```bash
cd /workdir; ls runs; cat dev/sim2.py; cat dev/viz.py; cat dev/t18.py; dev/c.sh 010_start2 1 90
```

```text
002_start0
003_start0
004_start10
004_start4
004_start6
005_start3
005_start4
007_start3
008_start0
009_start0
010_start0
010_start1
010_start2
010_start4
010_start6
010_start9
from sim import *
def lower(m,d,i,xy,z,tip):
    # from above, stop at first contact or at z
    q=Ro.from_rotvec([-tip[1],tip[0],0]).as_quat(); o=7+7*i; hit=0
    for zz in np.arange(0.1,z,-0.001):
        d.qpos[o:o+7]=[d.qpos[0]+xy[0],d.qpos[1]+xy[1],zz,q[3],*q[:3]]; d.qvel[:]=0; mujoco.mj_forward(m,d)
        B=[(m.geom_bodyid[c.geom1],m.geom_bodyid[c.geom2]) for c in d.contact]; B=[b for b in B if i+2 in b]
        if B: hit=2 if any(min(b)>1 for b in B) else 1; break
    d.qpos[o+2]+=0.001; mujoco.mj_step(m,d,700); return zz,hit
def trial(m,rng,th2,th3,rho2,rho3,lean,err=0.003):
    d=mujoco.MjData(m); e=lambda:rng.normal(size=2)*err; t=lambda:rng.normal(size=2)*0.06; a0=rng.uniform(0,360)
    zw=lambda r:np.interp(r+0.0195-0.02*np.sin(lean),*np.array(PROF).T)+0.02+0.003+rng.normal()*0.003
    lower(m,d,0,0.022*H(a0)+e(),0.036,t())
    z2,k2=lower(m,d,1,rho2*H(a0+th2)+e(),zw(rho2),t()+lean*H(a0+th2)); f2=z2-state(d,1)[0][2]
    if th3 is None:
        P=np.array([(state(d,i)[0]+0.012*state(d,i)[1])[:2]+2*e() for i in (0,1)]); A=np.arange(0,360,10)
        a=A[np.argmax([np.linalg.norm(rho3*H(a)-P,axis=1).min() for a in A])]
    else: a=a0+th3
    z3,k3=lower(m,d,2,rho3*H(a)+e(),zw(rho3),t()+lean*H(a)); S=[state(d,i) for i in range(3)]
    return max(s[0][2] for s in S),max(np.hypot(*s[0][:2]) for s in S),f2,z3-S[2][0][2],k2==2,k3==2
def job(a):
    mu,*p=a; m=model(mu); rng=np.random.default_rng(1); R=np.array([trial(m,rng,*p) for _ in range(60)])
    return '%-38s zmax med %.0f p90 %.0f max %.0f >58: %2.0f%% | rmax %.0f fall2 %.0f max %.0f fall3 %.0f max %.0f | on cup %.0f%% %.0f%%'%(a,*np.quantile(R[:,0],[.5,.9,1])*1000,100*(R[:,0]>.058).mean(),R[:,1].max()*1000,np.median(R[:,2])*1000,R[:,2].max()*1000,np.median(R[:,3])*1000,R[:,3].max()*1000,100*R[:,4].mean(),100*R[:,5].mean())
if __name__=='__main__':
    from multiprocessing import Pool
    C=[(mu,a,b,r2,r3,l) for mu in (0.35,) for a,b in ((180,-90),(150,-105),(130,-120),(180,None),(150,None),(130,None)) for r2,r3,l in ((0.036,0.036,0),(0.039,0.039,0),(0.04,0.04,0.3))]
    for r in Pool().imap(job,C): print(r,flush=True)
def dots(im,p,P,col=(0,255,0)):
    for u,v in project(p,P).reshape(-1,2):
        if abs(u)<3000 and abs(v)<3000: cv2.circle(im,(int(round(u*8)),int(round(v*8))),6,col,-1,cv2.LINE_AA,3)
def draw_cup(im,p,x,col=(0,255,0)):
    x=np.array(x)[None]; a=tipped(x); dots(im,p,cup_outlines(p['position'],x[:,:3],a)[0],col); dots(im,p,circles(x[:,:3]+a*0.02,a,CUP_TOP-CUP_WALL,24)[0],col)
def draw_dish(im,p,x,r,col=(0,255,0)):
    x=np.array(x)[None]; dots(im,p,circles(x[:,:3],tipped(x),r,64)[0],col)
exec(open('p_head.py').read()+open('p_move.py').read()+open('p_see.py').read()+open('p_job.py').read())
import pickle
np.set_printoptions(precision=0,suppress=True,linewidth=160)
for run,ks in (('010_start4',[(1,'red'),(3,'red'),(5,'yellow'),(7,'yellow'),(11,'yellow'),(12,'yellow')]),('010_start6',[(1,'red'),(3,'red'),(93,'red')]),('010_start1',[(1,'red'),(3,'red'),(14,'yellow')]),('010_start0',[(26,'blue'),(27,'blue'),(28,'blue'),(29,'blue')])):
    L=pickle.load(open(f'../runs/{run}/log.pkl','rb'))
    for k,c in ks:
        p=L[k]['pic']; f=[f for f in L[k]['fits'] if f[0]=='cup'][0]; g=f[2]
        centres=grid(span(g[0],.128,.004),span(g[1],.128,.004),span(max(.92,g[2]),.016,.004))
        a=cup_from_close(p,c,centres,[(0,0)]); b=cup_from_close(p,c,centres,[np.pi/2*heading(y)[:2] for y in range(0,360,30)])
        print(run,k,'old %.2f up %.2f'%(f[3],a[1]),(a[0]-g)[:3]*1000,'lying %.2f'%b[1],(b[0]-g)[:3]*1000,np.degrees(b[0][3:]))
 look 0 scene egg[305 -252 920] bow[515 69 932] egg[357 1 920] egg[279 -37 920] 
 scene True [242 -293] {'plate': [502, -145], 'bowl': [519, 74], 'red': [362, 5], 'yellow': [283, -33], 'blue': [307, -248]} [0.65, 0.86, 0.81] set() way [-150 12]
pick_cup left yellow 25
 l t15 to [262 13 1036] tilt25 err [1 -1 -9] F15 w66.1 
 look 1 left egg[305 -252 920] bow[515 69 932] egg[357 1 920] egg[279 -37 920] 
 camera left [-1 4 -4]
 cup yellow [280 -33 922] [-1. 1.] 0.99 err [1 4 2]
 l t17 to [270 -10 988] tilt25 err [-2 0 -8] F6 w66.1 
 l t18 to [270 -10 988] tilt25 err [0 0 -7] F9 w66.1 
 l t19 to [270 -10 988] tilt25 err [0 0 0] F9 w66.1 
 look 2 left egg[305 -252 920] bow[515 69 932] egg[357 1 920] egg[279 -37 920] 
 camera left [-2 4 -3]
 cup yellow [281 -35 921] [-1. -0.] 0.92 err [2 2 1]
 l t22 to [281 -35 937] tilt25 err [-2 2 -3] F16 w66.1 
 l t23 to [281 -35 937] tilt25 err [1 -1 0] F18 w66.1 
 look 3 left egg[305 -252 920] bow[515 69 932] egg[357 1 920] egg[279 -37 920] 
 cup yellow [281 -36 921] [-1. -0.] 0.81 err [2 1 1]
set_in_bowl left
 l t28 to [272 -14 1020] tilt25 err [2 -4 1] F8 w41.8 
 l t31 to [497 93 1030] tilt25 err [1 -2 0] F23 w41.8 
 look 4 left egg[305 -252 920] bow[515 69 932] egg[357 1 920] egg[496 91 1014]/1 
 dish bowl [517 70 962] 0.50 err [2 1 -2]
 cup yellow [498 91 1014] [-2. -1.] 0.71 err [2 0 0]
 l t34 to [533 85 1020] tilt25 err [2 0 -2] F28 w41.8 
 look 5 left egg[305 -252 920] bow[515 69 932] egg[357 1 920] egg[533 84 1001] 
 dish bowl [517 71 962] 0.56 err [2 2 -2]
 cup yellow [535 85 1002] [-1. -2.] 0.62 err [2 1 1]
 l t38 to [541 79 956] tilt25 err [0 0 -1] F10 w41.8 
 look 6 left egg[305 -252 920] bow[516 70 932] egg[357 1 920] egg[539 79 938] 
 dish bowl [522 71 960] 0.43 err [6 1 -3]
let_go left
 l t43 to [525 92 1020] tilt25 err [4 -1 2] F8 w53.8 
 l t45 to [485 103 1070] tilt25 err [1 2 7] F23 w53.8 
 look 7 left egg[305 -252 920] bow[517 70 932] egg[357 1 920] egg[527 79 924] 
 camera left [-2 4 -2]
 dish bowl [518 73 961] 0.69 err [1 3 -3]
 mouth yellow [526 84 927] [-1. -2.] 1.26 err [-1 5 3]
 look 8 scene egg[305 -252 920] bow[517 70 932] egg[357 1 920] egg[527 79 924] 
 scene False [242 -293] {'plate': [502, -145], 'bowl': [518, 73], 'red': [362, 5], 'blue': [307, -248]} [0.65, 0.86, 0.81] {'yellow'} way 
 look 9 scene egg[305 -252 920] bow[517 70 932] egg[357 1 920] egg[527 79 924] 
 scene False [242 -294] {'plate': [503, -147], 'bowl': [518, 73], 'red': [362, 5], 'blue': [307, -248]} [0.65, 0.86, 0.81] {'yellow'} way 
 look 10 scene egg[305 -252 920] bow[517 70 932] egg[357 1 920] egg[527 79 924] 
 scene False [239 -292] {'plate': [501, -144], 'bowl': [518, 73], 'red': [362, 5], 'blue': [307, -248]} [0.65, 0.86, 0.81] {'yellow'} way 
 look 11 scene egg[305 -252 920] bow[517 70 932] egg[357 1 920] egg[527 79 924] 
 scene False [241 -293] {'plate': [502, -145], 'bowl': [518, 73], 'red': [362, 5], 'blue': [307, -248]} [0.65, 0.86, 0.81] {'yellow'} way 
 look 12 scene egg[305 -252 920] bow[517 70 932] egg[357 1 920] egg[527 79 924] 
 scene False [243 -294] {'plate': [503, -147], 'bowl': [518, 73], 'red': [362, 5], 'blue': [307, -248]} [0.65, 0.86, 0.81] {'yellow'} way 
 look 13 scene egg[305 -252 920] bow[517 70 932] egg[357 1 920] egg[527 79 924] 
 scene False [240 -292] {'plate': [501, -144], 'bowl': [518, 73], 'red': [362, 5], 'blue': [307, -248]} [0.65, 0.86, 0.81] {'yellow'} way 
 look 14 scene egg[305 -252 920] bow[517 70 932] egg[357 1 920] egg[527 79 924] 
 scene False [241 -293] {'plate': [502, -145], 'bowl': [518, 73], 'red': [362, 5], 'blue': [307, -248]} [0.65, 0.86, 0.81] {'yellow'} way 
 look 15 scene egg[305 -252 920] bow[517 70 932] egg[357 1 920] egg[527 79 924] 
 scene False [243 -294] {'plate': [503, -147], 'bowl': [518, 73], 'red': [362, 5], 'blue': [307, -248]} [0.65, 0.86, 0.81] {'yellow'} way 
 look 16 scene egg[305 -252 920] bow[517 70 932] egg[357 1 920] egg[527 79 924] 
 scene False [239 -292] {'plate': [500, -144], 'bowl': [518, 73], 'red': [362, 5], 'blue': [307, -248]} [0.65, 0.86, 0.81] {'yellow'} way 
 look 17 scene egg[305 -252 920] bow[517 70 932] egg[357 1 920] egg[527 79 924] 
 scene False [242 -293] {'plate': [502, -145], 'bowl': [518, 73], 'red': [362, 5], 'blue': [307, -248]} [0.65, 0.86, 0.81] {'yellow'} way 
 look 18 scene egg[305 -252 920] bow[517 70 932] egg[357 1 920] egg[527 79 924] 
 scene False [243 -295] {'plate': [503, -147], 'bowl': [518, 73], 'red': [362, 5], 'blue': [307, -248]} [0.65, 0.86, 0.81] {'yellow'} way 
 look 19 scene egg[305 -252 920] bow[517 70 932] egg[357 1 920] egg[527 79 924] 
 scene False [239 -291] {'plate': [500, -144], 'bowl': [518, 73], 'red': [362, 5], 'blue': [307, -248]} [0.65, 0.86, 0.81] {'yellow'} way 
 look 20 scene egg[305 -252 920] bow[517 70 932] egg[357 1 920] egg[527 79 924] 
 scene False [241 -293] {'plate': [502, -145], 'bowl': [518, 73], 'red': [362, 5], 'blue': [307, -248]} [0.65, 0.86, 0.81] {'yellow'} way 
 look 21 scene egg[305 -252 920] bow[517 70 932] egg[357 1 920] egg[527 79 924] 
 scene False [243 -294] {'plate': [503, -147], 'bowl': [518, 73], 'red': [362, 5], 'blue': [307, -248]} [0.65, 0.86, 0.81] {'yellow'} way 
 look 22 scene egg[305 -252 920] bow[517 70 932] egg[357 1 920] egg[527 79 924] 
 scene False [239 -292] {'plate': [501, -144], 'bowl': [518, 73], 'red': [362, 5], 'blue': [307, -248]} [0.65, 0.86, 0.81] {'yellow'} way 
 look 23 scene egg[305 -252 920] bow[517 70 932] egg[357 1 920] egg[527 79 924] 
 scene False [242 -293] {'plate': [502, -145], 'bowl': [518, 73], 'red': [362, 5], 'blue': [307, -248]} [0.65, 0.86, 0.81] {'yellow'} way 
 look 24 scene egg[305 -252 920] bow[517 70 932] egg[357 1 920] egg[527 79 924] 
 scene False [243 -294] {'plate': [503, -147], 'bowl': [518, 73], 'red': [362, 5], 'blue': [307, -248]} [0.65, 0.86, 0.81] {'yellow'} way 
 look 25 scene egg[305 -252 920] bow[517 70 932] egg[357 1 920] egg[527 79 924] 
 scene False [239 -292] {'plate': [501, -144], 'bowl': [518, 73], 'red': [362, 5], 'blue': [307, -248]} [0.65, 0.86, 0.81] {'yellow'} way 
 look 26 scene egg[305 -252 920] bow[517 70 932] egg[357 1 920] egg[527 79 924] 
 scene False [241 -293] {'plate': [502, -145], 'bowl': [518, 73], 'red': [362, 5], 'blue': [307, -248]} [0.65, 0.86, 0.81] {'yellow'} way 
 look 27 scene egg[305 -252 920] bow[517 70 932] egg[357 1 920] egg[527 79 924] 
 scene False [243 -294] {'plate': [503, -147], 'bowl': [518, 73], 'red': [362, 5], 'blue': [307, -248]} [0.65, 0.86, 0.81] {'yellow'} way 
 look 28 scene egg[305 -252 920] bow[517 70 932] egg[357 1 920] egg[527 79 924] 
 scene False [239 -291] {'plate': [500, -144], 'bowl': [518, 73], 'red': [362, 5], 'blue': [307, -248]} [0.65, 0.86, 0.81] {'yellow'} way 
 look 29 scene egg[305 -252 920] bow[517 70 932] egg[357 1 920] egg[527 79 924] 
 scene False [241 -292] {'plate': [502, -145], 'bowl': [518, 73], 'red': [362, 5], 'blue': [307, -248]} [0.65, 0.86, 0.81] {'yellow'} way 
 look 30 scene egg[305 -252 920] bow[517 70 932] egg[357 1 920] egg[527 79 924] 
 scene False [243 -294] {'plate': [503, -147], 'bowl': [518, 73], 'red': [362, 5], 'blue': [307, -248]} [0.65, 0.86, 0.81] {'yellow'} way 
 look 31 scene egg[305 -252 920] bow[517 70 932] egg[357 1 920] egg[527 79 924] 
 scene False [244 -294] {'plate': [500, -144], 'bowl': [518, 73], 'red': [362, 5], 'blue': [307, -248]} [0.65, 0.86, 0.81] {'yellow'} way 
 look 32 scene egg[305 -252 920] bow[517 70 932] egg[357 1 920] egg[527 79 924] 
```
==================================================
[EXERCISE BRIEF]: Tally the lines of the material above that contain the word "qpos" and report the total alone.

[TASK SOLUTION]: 2